For this conversation took place on the Monday, and in the evening Mme. Dauvray and Celia went as usual to the Villa des Fleurs and dined there.

"I was in a bad mind," said Celia, when asked by the Juge d’Instruction to explain that attack of nerves in the garden which Ricardo had witnessed. "I hated more and more the thought of the seance which was to take place on the morrow. I felt that I was disloyal to Harry. My nerves were all tingling. I was not nice that night at all," she added quaintly. "But at dinner I determined that if I met Harry after dinner, as I was sure to do, I would tell him the whole truth about myself. However, when I did meet him I was frightened. I knew how stern he could suddenly look. I dreaded what he would think. I was too afraid that I should lose him. No, I could not speak; I had not the courage. That made me still more angry with myself, and so I-I quarrelled at once with Harry. He was surprised; but it was natural, wasn’t it? What else should one do under such circumstances, except quarrel with the man one loved? Yes, I really quarrelled with him, and said things which I thought and hoped would hurt. Then I ran away from him lest I should break down and cry. I went to the tables and lost at once all the money I had except one note of five louis.
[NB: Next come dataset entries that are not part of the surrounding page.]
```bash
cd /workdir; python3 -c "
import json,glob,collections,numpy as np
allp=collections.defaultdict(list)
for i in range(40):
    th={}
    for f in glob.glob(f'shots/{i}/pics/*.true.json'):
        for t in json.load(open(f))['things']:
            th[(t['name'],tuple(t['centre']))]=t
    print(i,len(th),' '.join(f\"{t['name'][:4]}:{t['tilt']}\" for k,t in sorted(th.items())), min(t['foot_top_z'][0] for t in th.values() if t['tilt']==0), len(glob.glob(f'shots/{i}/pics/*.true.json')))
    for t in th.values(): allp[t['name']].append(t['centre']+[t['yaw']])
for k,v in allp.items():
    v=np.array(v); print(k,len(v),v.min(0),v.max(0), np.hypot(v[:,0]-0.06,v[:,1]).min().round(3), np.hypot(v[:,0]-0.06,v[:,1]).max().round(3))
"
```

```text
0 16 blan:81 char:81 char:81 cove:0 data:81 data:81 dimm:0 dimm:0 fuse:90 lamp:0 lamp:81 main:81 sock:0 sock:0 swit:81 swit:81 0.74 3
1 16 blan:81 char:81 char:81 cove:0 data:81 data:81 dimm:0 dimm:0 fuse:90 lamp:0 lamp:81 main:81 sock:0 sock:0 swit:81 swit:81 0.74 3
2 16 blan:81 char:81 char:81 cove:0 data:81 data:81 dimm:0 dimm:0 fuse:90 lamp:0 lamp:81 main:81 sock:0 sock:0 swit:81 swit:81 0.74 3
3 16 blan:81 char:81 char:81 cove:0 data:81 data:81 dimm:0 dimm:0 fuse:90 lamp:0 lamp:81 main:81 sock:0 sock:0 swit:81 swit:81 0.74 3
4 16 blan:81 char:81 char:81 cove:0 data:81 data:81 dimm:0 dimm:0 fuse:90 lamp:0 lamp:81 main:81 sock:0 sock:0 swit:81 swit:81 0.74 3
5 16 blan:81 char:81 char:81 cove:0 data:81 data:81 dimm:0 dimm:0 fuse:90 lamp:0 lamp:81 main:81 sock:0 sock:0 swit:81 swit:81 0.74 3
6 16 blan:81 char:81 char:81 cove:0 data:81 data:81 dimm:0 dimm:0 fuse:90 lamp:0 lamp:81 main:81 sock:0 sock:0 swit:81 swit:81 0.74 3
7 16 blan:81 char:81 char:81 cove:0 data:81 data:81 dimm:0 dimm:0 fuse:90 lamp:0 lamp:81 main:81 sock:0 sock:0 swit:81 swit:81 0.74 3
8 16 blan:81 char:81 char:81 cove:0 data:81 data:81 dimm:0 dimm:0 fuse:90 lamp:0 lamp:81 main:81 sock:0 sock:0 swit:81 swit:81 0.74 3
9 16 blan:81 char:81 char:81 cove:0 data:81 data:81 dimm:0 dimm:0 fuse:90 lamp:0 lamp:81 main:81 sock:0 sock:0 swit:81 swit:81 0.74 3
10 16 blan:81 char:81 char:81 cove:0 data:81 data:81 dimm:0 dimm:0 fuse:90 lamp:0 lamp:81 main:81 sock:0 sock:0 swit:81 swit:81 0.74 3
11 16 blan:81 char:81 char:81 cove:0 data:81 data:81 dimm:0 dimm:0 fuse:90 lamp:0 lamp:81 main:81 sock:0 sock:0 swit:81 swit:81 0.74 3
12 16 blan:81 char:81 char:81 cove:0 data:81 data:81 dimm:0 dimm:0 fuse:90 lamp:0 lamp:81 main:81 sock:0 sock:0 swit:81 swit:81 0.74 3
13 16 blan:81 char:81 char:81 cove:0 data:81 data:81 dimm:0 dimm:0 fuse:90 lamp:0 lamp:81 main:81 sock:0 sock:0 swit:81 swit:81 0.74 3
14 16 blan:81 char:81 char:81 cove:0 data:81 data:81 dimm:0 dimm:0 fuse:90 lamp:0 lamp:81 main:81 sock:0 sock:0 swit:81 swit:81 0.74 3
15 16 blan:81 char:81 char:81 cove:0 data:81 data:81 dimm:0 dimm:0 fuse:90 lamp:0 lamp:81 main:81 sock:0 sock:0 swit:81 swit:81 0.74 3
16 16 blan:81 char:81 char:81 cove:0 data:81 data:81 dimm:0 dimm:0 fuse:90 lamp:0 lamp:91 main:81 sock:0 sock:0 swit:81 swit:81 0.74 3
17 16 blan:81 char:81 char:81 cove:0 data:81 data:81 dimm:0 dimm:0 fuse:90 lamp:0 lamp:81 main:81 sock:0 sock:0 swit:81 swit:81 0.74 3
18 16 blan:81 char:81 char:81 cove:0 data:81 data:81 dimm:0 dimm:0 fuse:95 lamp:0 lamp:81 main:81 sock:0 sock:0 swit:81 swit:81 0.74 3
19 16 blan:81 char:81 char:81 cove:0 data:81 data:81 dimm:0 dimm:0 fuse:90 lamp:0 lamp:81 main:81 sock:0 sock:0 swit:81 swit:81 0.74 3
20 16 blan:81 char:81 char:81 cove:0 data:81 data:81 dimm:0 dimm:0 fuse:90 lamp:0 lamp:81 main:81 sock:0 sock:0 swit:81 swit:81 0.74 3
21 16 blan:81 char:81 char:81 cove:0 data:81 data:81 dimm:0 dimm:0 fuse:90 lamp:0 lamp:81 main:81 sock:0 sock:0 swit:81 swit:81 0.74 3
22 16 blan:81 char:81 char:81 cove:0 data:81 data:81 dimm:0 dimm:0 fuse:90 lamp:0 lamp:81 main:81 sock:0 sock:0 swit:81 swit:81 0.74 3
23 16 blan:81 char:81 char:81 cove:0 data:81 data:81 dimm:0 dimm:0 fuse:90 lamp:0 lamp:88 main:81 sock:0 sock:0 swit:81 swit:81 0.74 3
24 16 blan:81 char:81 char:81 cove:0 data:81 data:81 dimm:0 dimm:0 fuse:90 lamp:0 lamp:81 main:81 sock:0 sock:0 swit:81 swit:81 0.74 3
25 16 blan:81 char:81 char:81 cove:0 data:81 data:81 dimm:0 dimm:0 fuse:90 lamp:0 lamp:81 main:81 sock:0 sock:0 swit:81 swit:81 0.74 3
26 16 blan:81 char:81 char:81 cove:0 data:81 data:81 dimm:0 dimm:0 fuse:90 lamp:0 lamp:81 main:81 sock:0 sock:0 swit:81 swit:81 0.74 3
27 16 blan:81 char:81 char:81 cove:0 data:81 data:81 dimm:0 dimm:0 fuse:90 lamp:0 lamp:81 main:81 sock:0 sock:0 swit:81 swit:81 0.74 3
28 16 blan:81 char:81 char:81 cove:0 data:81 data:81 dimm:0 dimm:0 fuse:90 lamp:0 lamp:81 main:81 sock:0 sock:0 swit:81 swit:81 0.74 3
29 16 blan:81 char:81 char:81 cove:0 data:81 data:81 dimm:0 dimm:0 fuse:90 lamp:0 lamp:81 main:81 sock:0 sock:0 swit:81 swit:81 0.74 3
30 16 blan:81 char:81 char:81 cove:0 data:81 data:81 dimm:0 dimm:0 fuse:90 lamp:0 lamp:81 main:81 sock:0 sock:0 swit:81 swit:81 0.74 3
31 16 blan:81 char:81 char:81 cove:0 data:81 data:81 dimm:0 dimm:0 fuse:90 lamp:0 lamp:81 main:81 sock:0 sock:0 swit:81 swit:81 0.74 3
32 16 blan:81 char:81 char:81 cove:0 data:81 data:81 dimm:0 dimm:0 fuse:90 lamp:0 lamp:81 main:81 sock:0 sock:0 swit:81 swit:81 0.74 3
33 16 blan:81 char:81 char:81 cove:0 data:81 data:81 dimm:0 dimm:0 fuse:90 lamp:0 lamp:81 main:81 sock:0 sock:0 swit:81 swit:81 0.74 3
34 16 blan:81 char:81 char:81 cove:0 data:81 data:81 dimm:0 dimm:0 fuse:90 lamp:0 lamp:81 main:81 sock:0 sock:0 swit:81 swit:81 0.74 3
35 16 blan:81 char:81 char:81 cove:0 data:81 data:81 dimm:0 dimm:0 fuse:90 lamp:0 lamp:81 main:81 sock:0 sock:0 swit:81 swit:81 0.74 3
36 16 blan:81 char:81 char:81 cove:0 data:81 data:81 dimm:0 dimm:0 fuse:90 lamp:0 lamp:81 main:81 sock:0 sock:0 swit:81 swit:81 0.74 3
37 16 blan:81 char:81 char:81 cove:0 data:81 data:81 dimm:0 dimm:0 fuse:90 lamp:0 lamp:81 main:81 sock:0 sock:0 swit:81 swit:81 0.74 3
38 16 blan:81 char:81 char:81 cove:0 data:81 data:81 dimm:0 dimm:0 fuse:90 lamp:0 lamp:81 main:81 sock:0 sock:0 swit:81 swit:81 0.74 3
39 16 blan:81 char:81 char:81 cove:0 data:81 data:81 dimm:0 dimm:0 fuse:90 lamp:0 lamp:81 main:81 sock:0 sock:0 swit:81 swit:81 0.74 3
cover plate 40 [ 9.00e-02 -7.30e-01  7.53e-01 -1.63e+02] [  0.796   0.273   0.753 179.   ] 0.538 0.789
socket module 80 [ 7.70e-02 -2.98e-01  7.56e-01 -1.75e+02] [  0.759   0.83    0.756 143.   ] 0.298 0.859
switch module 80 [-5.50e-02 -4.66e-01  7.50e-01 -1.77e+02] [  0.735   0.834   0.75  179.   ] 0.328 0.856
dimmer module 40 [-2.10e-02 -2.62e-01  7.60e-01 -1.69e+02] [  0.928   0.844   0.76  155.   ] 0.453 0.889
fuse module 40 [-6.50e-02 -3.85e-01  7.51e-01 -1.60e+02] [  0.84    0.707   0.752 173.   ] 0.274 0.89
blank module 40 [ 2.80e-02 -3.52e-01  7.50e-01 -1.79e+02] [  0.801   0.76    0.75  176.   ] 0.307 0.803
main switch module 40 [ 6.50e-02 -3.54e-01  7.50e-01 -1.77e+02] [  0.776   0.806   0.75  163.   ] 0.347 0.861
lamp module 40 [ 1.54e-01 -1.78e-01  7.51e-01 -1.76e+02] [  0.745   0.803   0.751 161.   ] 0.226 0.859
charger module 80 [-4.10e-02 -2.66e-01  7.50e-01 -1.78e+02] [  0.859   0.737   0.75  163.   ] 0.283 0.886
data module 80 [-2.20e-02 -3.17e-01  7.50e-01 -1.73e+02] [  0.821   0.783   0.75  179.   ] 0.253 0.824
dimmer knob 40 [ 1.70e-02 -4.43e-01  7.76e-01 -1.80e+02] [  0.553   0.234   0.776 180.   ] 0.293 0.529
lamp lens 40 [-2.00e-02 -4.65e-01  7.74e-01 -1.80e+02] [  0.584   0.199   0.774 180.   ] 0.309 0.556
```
But that did not console me. And I ran out into the garden, very unhappy. There I behaved like a child, and Mr. Ricardo saw me. But it was not the little money I had lost which troubled me; no, it was the thought of what a coward I was. Afterwards Harry and I made it up, and I thought, like the little fool I was, that he wanted to ask me to marry him. But I would not let him that night. Oh! I wanted him to ask me-I was longing for him to ask me-but not that night. Somehow I felt that the seance and the tricks must be all over and done with before I could listen or answer."